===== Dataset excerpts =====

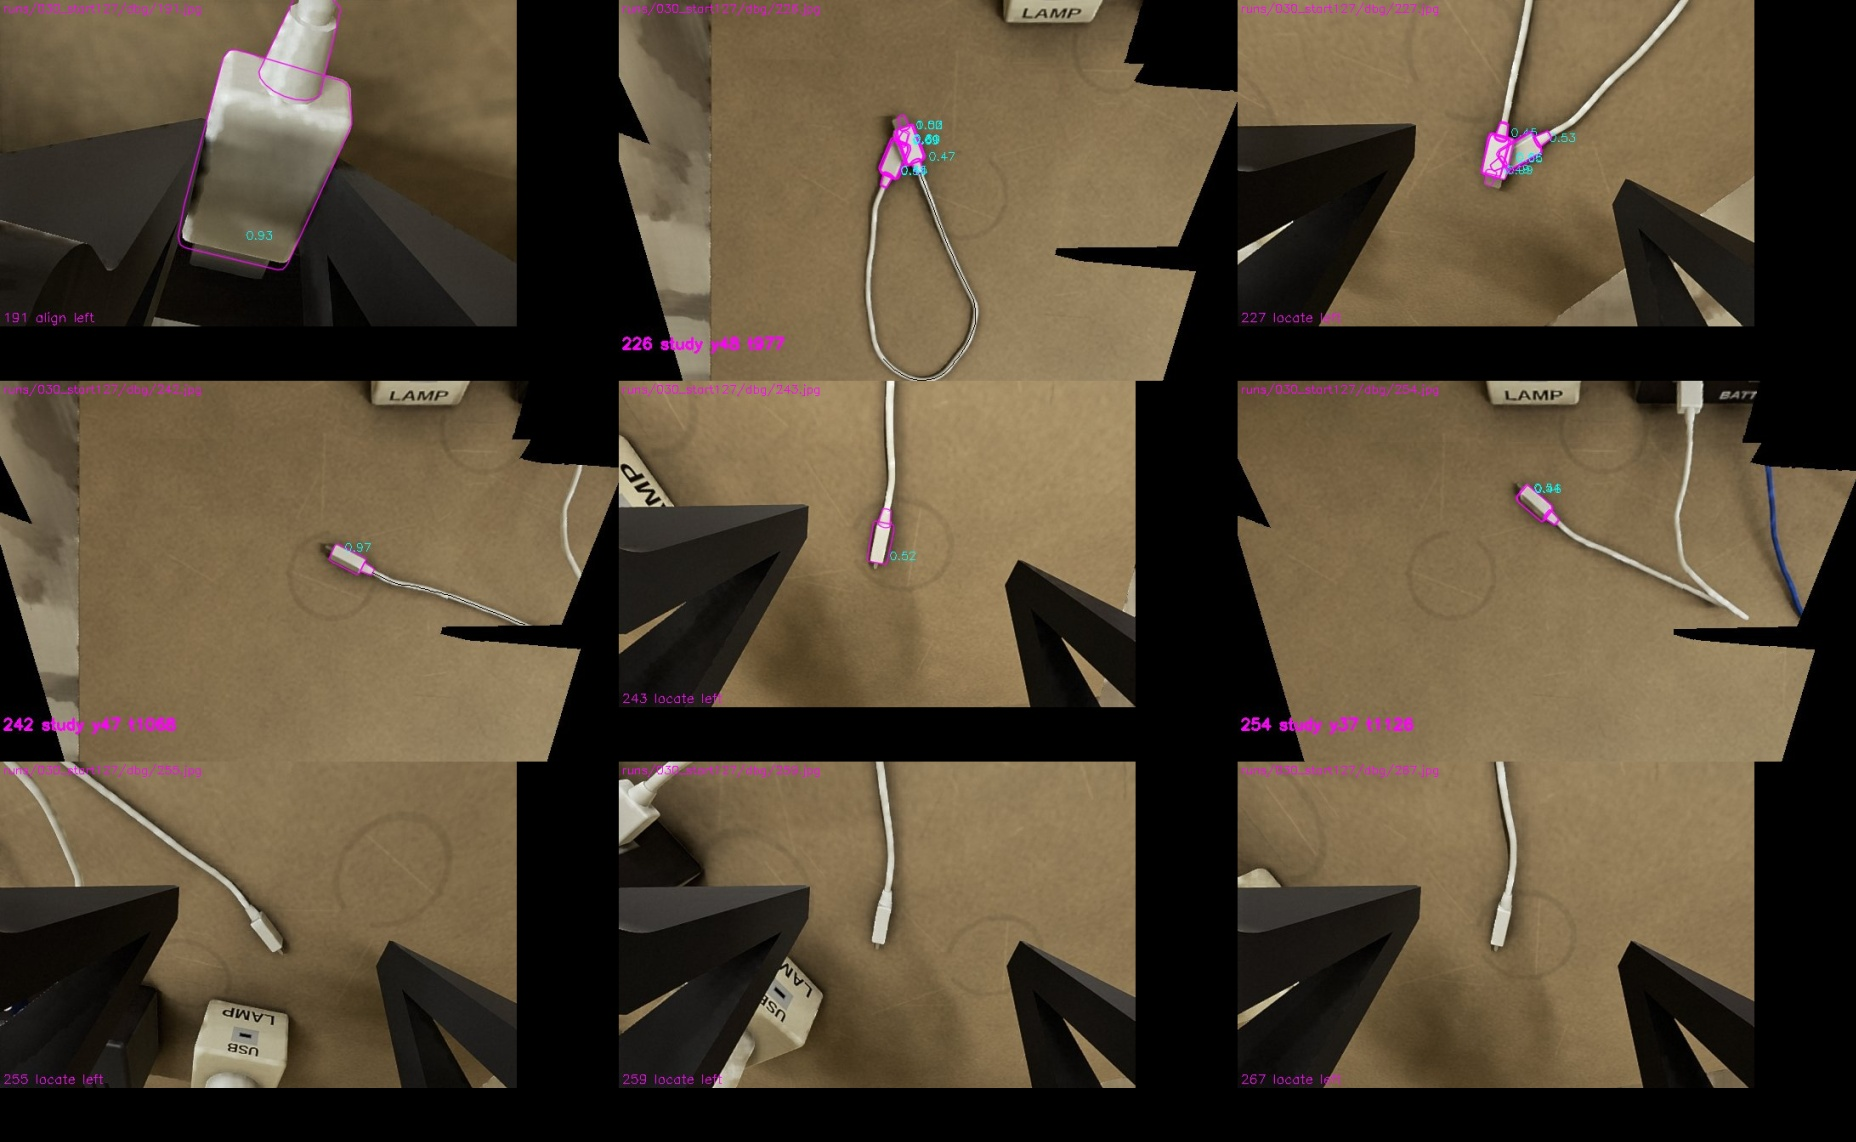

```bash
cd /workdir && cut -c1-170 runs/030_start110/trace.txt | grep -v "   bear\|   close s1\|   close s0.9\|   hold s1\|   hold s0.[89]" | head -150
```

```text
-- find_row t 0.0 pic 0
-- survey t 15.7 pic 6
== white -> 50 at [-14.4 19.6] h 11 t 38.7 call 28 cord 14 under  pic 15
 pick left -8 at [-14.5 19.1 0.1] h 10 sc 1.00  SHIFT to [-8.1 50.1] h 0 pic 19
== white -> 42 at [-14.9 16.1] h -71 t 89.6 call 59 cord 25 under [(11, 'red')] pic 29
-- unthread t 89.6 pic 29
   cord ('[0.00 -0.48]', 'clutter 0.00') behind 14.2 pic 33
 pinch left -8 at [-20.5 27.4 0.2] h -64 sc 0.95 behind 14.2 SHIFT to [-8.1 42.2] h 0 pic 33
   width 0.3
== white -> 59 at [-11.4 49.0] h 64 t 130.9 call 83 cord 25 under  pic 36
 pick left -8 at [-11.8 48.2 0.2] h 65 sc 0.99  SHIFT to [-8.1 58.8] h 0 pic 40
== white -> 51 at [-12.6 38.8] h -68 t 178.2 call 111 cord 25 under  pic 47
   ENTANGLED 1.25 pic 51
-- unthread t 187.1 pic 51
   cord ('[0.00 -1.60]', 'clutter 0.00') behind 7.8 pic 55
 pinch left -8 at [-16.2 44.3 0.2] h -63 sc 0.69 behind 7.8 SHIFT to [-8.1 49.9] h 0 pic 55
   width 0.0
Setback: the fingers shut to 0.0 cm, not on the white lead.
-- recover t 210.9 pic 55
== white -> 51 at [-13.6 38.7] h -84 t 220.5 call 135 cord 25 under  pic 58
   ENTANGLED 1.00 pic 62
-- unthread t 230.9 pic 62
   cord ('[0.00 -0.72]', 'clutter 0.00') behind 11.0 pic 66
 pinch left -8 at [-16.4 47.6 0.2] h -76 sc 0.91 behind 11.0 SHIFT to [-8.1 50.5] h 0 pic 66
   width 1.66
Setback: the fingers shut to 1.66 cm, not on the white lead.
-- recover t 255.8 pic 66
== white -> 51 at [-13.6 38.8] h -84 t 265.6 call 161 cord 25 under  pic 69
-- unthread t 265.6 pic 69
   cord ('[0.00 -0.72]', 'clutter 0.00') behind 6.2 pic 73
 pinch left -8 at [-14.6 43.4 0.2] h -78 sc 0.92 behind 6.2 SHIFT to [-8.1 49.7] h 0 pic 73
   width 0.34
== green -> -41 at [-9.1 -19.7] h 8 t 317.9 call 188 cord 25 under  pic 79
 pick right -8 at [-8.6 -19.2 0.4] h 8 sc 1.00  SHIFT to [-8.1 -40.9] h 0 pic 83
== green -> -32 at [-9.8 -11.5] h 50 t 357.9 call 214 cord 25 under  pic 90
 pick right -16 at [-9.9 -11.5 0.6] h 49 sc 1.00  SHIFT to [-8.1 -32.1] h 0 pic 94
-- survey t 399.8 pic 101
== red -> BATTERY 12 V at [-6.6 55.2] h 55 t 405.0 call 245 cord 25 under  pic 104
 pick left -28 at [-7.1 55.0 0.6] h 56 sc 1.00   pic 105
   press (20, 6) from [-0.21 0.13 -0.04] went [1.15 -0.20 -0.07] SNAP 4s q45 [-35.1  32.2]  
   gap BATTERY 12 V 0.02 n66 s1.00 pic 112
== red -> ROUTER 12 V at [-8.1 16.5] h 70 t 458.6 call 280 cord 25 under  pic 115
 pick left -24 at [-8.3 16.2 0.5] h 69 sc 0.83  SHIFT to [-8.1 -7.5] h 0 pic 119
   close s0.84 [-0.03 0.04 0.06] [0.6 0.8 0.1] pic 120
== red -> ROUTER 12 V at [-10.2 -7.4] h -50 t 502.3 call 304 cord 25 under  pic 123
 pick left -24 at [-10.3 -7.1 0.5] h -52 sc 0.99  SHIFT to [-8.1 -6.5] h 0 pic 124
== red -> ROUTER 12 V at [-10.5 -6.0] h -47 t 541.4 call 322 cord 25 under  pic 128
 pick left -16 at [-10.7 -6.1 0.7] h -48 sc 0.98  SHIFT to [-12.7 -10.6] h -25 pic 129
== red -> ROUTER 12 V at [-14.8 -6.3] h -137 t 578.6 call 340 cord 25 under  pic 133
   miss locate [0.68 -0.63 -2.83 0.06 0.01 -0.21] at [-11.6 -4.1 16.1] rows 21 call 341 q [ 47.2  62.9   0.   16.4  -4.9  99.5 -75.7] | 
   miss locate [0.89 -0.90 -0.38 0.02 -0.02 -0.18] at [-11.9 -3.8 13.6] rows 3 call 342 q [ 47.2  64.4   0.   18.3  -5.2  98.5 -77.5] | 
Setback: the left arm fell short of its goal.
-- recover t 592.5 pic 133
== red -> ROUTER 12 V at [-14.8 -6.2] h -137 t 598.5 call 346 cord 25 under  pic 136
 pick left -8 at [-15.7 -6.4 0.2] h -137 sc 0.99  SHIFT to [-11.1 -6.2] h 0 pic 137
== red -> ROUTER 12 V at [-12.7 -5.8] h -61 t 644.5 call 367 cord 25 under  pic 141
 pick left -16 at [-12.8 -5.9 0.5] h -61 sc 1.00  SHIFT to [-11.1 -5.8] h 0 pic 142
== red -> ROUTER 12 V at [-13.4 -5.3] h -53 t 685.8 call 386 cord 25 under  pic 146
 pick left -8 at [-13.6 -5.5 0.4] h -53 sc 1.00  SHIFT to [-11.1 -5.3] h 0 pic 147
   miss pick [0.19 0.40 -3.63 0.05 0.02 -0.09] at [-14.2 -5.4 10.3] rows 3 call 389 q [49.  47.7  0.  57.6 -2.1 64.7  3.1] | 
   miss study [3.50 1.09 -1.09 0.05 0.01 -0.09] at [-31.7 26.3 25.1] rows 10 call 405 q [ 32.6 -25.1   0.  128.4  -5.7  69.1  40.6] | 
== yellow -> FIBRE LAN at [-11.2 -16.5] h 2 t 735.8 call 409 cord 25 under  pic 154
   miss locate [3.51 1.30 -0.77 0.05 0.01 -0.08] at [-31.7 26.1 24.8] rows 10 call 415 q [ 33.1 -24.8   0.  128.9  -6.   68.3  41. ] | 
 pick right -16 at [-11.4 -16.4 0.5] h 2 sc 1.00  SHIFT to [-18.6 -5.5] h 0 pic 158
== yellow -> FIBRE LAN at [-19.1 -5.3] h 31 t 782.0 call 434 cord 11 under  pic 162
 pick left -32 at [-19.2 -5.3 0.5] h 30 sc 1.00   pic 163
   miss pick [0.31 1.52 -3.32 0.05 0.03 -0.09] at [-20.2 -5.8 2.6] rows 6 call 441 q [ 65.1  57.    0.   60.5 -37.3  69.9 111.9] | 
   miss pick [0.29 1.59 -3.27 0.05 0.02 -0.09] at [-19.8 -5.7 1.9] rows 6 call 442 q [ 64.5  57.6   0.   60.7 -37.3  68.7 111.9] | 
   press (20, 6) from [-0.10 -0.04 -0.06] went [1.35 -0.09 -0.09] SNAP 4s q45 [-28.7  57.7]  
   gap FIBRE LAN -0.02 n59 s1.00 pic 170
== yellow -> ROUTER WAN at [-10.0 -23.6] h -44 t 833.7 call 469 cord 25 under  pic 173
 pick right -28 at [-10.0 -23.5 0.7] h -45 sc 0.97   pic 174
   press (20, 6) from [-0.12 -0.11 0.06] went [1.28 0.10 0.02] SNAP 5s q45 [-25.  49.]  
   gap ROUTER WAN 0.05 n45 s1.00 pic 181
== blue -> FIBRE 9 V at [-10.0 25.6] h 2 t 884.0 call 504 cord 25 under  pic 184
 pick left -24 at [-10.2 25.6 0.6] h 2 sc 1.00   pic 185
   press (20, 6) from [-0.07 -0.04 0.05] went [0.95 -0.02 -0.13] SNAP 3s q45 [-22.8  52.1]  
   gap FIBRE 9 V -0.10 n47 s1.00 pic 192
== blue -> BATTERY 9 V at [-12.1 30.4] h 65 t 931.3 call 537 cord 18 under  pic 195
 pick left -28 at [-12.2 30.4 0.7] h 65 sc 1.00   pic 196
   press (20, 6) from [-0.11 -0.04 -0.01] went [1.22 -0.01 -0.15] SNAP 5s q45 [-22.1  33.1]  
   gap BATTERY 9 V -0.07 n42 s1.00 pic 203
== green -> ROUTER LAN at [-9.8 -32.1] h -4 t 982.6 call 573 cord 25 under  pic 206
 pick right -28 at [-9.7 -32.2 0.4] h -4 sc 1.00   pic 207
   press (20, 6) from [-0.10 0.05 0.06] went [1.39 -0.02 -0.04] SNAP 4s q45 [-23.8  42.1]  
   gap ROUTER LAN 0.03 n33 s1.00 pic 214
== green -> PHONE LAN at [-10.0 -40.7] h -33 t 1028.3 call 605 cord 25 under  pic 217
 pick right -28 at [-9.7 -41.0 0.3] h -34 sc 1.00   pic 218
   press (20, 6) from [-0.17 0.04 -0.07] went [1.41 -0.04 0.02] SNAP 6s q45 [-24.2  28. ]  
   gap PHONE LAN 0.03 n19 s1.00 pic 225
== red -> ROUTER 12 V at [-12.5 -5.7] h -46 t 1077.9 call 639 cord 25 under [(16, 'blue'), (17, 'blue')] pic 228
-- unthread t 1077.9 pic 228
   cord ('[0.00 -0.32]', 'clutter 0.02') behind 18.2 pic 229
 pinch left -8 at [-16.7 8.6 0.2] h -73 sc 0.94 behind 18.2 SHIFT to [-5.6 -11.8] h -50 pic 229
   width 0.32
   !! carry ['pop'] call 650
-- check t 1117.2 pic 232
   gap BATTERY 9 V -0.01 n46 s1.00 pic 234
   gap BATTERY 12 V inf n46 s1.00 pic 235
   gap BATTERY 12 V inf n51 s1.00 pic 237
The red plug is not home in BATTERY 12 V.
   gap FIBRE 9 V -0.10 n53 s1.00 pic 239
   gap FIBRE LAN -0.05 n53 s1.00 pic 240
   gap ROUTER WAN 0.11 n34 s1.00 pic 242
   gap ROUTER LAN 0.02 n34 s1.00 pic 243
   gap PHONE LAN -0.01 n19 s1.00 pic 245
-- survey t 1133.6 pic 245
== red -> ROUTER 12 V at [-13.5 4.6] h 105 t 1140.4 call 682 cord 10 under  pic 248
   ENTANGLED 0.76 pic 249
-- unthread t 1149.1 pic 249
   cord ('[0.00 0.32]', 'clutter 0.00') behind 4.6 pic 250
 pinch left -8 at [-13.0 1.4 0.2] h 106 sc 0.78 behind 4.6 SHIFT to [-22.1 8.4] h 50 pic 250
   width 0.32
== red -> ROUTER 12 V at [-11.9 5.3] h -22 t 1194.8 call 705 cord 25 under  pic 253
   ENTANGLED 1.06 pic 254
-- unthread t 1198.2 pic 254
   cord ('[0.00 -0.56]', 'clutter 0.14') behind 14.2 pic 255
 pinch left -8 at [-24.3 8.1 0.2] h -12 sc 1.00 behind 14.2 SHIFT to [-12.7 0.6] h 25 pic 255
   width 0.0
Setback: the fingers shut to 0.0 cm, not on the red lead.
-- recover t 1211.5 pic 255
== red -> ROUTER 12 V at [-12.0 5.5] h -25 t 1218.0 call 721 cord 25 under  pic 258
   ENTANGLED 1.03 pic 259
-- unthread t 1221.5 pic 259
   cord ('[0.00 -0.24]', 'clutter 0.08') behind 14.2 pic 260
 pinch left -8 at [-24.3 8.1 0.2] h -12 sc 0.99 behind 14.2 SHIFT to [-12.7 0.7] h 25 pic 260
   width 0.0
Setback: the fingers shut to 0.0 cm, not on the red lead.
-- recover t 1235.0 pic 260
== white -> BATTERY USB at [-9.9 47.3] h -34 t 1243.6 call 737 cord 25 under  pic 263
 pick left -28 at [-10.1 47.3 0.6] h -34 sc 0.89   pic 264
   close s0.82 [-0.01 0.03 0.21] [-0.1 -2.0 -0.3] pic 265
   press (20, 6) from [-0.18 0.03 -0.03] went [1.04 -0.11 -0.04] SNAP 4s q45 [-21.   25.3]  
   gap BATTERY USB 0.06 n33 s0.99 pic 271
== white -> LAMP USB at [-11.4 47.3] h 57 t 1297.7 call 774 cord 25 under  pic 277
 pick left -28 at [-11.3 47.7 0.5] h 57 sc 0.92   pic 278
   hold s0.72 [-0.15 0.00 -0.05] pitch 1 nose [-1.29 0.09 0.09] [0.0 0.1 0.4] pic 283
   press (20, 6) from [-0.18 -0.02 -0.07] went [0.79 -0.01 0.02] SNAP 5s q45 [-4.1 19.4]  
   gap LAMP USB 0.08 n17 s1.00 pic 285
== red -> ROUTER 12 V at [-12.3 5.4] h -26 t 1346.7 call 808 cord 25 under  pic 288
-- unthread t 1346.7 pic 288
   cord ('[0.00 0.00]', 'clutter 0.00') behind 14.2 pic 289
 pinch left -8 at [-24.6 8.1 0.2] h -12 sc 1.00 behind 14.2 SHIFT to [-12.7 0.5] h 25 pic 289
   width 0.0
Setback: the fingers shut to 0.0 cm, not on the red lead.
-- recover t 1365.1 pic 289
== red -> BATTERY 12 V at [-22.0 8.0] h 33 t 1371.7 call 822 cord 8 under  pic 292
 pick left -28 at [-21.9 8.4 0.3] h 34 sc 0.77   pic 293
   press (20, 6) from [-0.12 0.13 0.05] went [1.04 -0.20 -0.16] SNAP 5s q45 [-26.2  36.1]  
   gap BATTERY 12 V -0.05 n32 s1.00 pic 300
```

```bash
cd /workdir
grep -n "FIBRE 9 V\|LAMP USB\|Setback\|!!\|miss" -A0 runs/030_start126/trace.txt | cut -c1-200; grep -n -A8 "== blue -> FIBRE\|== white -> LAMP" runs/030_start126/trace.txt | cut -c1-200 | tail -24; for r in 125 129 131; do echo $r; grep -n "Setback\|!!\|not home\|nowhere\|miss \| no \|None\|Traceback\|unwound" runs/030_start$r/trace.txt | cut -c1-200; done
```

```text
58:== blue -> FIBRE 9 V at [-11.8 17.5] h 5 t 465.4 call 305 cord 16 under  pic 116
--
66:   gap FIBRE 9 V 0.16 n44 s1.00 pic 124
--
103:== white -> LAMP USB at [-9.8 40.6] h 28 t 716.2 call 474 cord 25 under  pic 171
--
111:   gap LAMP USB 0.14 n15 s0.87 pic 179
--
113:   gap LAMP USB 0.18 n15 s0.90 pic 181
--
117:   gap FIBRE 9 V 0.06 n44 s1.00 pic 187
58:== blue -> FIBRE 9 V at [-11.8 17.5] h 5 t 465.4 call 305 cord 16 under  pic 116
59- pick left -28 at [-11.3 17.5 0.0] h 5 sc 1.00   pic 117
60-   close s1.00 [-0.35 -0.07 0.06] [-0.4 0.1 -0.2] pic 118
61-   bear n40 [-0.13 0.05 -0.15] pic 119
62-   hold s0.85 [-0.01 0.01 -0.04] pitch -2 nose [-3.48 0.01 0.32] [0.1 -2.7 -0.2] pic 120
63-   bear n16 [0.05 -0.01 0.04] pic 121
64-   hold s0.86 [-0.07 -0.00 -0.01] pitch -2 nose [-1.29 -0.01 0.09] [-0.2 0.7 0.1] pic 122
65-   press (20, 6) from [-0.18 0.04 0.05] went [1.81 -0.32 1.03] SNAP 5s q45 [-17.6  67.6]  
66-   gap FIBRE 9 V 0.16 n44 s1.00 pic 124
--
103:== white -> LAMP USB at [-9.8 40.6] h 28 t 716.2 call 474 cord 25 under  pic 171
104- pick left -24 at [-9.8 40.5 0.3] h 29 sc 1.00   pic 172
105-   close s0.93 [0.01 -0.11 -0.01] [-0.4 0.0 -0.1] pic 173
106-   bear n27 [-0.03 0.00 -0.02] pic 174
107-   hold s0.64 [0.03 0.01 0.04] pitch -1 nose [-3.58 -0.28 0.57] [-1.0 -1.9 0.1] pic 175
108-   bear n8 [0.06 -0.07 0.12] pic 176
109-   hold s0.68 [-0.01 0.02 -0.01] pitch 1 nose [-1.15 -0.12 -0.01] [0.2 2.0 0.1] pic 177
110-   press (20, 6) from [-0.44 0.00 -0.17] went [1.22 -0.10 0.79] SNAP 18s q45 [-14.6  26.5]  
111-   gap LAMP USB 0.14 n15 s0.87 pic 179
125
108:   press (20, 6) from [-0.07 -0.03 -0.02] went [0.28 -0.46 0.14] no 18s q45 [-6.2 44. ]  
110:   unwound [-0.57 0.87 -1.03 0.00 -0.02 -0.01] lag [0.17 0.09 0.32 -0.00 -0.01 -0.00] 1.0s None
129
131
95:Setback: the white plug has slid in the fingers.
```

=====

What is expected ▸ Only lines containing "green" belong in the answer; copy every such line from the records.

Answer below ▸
== green -> -41 at [-9.1 -19.7] h 8 t 317.9 call 188 cord 25 under  pic 79
== green -> -32 at [-9.8 -11.5] h 50 t 357.9 call 214 cord 25 under  pic 90
== green -> ROUTER LAN at [-9.8 -32.1] h -4 t 982.6 call 573 cord 25 under  pic 206
== green -> PHONE LAN at [-10.0 -40.7] h -33 t 1028.3 call 605 cord 25 under  pic 217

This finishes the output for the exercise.